Текст книги "Генерал без армии"


Автор книги: Александр Тамоников


Жанр:

   

Боевики


сообщить о нарушении

Текущая страница: 1 (всего у книги 4 страниц)

Александр Тамоников
Генерал без армии

Глава 1

Язык был не прочь поболтать, обладал ценными сведениями и отнюдь не нордическим темпераментом. Он глотал слова, извивался, придавленный коленом старшего лейтенанта Шубина, активно не хотел умирать и мог бы говорить часами. Но время поджимало. Последние слова пленного унтер-офицера были о том, что у него большая семья в Штутгарте. До войны он трудился на сборочном конвейере завода Порше, то есть является рабочим человеком!

Однако слияния пролетариев двух стран в этот поздний час разведчики не планировали. Глеб убрал колено, пленник воспрянул духом, но в следующий миг Завадский перерезал ему горло, и оба поспешили убраться, чтобы их не обрызгало кровью. Агонизирующее тело они оттащили в кусты, добавили к двум другим и с чувством покурили.

Каждый перекур казался им даром божьим. Другого могло и не быть.

Ночной патруль оказался кстати. У кого еще спросить дорогу?

Над головой в разрывах листвы виднелось небо, усеянное звездами.

Местность в районе была сложной – леса, болота, непроглядные заросли. Дороги и открытые пространства практически отсутствовали.

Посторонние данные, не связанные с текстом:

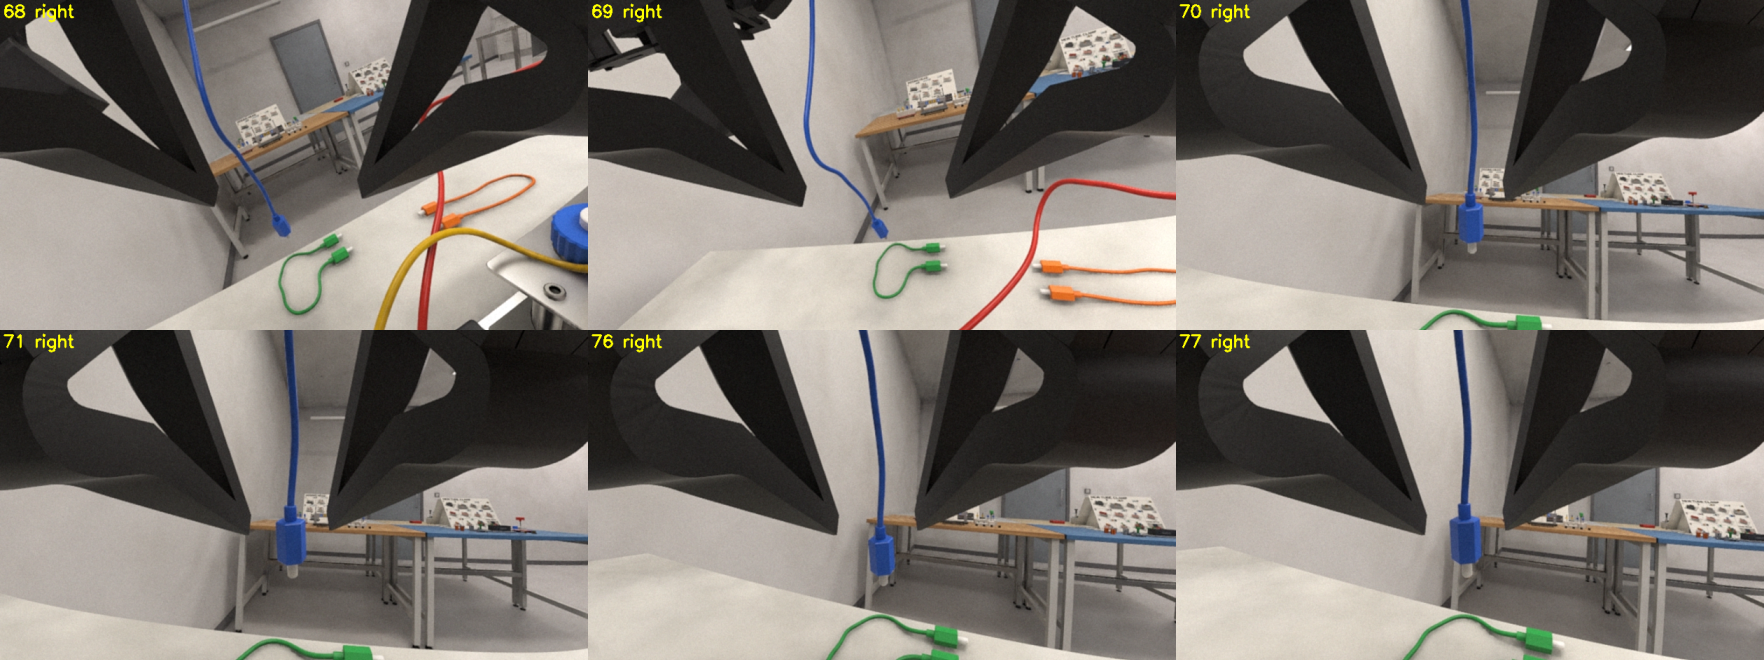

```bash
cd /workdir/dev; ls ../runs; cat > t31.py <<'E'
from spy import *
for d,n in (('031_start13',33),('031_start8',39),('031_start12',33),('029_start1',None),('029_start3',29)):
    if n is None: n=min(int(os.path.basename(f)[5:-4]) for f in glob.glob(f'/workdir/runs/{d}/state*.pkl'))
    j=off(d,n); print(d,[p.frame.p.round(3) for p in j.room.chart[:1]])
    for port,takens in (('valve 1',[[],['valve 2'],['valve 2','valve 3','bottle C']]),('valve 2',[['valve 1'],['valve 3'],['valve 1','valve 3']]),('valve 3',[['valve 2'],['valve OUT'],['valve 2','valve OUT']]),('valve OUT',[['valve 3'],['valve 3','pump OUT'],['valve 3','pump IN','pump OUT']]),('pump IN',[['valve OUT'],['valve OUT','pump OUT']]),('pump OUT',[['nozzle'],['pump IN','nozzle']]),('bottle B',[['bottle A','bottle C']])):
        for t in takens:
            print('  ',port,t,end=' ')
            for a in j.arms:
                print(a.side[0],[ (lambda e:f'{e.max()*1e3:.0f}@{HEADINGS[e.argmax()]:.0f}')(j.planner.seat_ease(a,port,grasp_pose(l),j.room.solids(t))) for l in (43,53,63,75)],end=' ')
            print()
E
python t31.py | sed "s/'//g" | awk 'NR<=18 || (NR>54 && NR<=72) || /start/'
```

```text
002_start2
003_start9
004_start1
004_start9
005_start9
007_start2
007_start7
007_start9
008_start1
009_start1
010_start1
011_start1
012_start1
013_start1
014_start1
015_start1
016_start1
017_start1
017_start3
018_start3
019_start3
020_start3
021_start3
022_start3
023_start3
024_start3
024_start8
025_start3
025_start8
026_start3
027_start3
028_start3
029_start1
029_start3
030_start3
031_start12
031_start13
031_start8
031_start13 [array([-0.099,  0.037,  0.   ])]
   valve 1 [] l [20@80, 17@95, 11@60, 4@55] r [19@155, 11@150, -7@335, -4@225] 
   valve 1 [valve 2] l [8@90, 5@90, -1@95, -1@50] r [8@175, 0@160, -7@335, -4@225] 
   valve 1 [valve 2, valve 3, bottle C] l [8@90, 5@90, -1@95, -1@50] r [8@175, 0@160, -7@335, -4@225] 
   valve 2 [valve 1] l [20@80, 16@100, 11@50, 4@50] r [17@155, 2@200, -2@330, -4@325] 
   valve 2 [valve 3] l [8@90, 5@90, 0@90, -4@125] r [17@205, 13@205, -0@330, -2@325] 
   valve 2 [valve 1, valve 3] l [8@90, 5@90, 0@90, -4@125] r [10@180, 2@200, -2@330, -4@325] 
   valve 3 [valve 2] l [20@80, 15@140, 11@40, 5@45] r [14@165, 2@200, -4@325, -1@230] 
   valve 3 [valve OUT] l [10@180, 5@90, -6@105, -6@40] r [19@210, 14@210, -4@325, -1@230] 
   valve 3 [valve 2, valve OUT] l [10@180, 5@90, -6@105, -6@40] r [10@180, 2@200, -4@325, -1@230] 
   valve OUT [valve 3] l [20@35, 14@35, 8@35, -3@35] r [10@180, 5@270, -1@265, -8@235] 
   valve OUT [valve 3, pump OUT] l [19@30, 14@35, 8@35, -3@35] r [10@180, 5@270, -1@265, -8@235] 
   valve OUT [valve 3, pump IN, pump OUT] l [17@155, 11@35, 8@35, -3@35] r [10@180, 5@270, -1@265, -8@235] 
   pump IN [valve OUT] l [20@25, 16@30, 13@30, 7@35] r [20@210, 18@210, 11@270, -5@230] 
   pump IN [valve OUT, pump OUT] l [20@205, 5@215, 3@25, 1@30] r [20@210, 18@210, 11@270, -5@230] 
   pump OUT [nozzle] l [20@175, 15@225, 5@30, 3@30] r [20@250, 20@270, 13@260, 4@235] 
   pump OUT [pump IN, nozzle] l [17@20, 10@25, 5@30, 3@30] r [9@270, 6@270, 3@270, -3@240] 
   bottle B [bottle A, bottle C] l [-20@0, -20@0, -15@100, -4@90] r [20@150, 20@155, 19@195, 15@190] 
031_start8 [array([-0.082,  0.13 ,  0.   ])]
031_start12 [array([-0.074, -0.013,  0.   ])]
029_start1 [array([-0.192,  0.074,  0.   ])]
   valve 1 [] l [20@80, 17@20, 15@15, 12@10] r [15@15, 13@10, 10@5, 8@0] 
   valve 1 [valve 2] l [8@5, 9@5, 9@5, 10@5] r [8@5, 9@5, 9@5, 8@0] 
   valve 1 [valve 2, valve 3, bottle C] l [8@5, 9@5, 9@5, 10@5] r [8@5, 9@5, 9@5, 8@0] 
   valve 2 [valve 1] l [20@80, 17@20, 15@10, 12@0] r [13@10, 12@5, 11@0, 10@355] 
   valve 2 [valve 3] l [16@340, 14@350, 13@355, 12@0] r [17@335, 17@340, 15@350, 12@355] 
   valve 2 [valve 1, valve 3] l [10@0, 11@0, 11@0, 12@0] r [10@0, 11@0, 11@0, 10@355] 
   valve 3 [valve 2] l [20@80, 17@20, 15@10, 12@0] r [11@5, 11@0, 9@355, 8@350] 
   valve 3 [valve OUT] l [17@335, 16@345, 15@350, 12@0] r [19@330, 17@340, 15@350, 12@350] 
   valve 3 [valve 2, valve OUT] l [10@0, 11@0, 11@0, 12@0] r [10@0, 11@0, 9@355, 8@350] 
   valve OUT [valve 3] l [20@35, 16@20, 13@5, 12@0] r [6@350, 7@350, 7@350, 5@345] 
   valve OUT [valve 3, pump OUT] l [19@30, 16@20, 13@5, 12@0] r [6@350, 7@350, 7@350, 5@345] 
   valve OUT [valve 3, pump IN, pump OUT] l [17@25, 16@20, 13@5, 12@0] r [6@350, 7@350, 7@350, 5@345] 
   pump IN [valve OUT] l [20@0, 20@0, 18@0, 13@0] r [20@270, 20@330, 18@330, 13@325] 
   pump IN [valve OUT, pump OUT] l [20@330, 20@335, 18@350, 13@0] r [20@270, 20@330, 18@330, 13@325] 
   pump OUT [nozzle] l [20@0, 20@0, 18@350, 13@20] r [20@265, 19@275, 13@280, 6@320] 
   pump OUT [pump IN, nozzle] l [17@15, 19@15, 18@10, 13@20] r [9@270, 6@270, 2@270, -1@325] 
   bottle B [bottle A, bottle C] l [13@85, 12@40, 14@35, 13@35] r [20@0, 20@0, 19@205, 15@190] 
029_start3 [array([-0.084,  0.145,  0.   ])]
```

В сумраке выделялись размытые фигуры в мешковатых комбинезонах. На задание со старшим лейтенантом отправились пятеро. Курили бойцы быстро, пряча огонечки в кулаки.

– Правильно идем, товарищи, – прошептал Шубин. – Господин унтер-офицер был уверен в том, что интересующие нас батареи расположены между деревнями Листвянка и Приютово, в трех верстах от нас. Верить ему на слово мы, понятно, не будем, прогуляемся, чтобы убедиться. Идем в колонну по одному, дистанция три метра. Глинский с рацией – сзади. Патруль немцы хватятся, но найдут не скоро. Время у нас есть. Обратно пойдем другой дорогой. Докуриваем, и вперед.

Подчиненные молчали, сосредоточенно дымили.

Звуки канонады нарастали, потом отдалялись. Разведчикам казалось, что орудия бьют со всех сторон. Иногда в раскаты орудийного грома вплетался рев авиационных моторов. Ожесточенное сражение шло в десяти верстах, не прекращалось ни днем, ни ночью. Обескровленная Вторая Ударная армия предпринимала отчаянные попытки вырваться из котла.

Смазанные тени скользили по ночному лесу. Пыхтел Лева Глинский, тащил на закорках радиостанцию с радиусом действия полтора десятка километров. Бойцы двигались по верхам, болотистые низины оставляли в стороне. Грустный опыт у них уже имелся.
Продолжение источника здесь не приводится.